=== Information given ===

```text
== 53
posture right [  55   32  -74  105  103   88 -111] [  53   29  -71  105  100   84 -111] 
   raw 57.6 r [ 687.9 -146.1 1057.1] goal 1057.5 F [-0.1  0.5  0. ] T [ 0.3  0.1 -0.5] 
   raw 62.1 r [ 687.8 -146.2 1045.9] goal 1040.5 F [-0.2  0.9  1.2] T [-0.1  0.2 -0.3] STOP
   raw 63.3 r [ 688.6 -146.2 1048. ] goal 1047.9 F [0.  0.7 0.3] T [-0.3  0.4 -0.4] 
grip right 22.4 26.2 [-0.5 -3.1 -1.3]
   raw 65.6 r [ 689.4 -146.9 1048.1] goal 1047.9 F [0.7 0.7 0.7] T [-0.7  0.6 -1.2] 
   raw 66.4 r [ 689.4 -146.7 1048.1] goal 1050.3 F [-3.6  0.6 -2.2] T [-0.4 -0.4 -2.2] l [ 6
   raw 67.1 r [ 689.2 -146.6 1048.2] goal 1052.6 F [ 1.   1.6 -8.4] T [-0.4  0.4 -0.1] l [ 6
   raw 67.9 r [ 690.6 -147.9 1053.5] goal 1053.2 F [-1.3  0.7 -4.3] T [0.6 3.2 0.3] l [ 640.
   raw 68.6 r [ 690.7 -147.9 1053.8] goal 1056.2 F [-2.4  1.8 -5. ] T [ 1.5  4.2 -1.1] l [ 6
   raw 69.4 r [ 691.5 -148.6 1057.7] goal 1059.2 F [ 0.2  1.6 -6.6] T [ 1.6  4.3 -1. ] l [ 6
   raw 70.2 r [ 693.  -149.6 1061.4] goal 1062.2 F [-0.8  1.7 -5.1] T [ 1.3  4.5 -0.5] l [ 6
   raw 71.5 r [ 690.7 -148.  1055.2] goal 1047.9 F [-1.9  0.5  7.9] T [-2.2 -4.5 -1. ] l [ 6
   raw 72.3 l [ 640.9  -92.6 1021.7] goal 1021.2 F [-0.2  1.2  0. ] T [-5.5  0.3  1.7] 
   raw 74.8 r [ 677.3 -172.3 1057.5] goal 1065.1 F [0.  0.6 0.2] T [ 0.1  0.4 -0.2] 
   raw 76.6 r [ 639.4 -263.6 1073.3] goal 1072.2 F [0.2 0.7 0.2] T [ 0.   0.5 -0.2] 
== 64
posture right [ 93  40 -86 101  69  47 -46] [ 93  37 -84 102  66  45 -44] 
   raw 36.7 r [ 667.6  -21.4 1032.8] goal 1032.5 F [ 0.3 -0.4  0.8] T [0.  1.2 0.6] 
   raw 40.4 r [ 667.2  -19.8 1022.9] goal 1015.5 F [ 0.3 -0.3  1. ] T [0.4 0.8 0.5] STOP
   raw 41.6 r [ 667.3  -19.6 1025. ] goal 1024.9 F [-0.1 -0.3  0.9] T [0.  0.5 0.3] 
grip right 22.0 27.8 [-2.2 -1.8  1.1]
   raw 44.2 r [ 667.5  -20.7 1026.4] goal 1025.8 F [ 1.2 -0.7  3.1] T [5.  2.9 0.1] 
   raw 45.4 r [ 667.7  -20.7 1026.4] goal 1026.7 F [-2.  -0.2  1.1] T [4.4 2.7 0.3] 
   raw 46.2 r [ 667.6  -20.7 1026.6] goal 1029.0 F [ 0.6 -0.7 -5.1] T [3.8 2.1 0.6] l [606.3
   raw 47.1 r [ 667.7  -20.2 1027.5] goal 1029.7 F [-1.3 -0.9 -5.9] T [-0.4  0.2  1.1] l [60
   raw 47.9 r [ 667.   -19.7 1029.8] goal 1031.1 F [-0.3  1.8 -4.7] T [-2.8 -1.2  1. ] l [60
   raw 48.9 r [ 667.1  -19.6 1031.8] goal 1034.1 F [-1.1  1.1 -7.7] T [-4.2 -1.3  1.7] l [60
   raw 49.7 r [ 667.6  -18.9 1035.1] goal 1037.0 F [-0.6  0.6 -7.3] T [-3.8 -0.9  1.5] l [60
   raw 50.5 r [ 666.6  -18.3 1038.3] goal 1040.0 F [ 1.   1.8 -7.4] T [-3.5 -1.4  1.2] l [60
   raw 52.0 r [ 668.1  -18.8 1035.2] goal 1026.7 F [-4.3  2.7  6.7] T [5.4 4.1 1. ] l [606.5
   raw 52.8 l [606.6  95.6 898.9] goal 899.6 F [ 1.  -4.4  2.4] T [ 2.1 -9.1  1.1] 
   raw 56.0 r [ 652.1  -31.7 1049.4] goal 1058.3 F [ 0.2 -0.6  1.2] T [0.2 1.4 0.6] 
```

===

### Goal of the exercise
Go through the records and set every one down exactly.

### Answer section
```text
== 53
posture right [  55   32  -74  105  103   88 -111] [  53   29  -71  105  100   84 -111] 
   raw 57.6 r [ 687.9 -146.1 1057.1] goal 1057.5 F [-0.1  0.5  0. ] T [ 0.3  0.1 -0.5] 
   raw 62.1 r [ 687.8 -146.2 1045.9] goal 1040.5 F [-0.2  0.9  1.2] T [-0.1  0.2 -0.3] STOP
   raw 63.3 r [ 688.6 -146.2 1048. ] goal 1047.9 F [0.  0.7 0.3] T [-0.3  0.4 -0.4] 
grip right 22.4 26.2 [-0.5 -3.1 -1.3]
   raw 65.6 r [ 689.4 -146.9 1048.1] goal 1047.9 F [0.7 0.7 0.7] T [-0.7  0.6 -1.2] 
   raw 66.4 r [ 689.4 -146.7 1048.1] goal 1050.3 F [-3.6  0.6 -2.2] T [-0.4 -0.4 -2.2] l [ 6
   raw 67.1 r [ 689.2 -146.6 1048.2] goal 1052.6 F [ 1.   1.6 -8.4] T [-0.4  0.4 -0.1] l [ 6
   raw 67.9 r [ 690.6 -147.9 1053.5] goal 1053.2 F [-1.3  0.7 -4.3] T [0.6 3.2 0.3] l [ 640.
   raw 68.6 r [ 690.7 -147.9 1053.8] goal 1056.2 F [-2.4  1.8 -5. ] T [ 1.5  4.2 -1.1] l [ 6
   raw 69.4 r [ 691.5 -148.6 1057.7] goal 1059.2 F [ 0.2  1.6 -6.6] T [ 1.6  4.3 -1. ] l [ 6
   raw 70.2 r [ 693.  -149.6 1061.4] goal 1062.2 F [-0.8  1.7 -5.1] T [ 1.3  4.5 -0.5] l [ 6
   raw 71.5 r [ 690.7 -148.  1055.2] goal 1047.9 F [-1.9  0.5  7.9] T [-2.2 -4.5 -1. ] l [ 6
   raw 72.3 l [ 640.9  -92.6 1021.7] goal 1021.2 F [-0.2  1.2  0. ] T [-5.5  0.3  1.7] 
   raw 74.8 r [ 677.3 -172.3 1057.5] goal 1065.1 F [0.  0.6 0.2] T [ 0.1  0.4 -0.2] 
   raw 76.6 r [ 639.4 -263.6 1073.3] goal 1072.2 F [0.2 0.7 0.2] T [ 0.   0.5 -0.2] 
== 64
posture right [ 93  40 -86 101  69  47 -46] [ 93  37 -84 102  66  45 -44] 
   raw 36.7 r [ 667.6  -21.4 1032.8] goal 1032.5 F [ 0.3 -0.4  0.8] T [0.  1.2 0.6] 
   raw 40.4 r [ 667.2  -19.8 1022.9] goal 1015.5 F [ 0.3 -0.3  1. ] T [0.4 0.8 0.5] STOP
   raw 41.6 r [ 667.3  -19.6 1025. ] goal 1024.9 F [-0.1 -0.3  0.9] T [0.  0.5 0.3] 
grip right 22.0 27.8 [-2.2 -1.8  1.1]
   raw 44.2 r [ 667.5  -20.7 1026.4] goal 1025.8 F [ 1.2 -0.7  3.1] T [5.  2.9 0.1] 
   raw 45.4 r [ 667.7  -20.7 1026.4] goal 1026.7 F [-2.  -0.2  1.1] T [4.4 2.7 0.3] 
   raw 46.2 r [ 667.6  -20.7 1026.6] goal 1029.0 F [ 0.6 -0.7 -5.1] T [3.8 2.1 0.6] l [606.3
   raw 47.1 r [ 667.7  -20.2 1027.5] goal 1029.7 F [-1.3 -0.9 -5.9] T [-0.4  0.2  1.1] l [60
   raw 47.9 r [ 667.   -19.7 1029.8] goal 1031.1 F [-0.3  1.8 -4.7] T [-2.8 -1.2  1. ] l [60
   raw 48.9 r [ 667.1  -19.6 1031.8] goal 1034.1 F [-1.1  1.1 -7.7] T [-4.2 -1.3  1.7] l [60
   raw 49.7 r [ 667.6  -18.9 1035.1] goal 1037.0 F [-0.6  0.6 -7.3] T [-3.8 -0.9  1.5] l [60
   raw 50.5 r [ 666.6  -18.3 1038.3] goal 1040.0 F [ 1.   1.8 -7.4] T [-3.5 -1.4  1.2] l [60
   raw 52.0 r [ 668.1  -18.8 1035.2] goal 1026.7 F [-4.3  2.7  6.7] T [5.4 4.1 1. ] l [606.5
   raw 52.8 l [606.6  95.6 898.9] goal 899.6 F [ 1.  -4.4  2.4] T [ 2.1 -9.1  1.1] 
   raw 56.0 r [ 652.1  -31.7 1049.4] goal 1058.3 F [ 0.2 -0.6  1.2] T [0.2 1.4 0.6] 
```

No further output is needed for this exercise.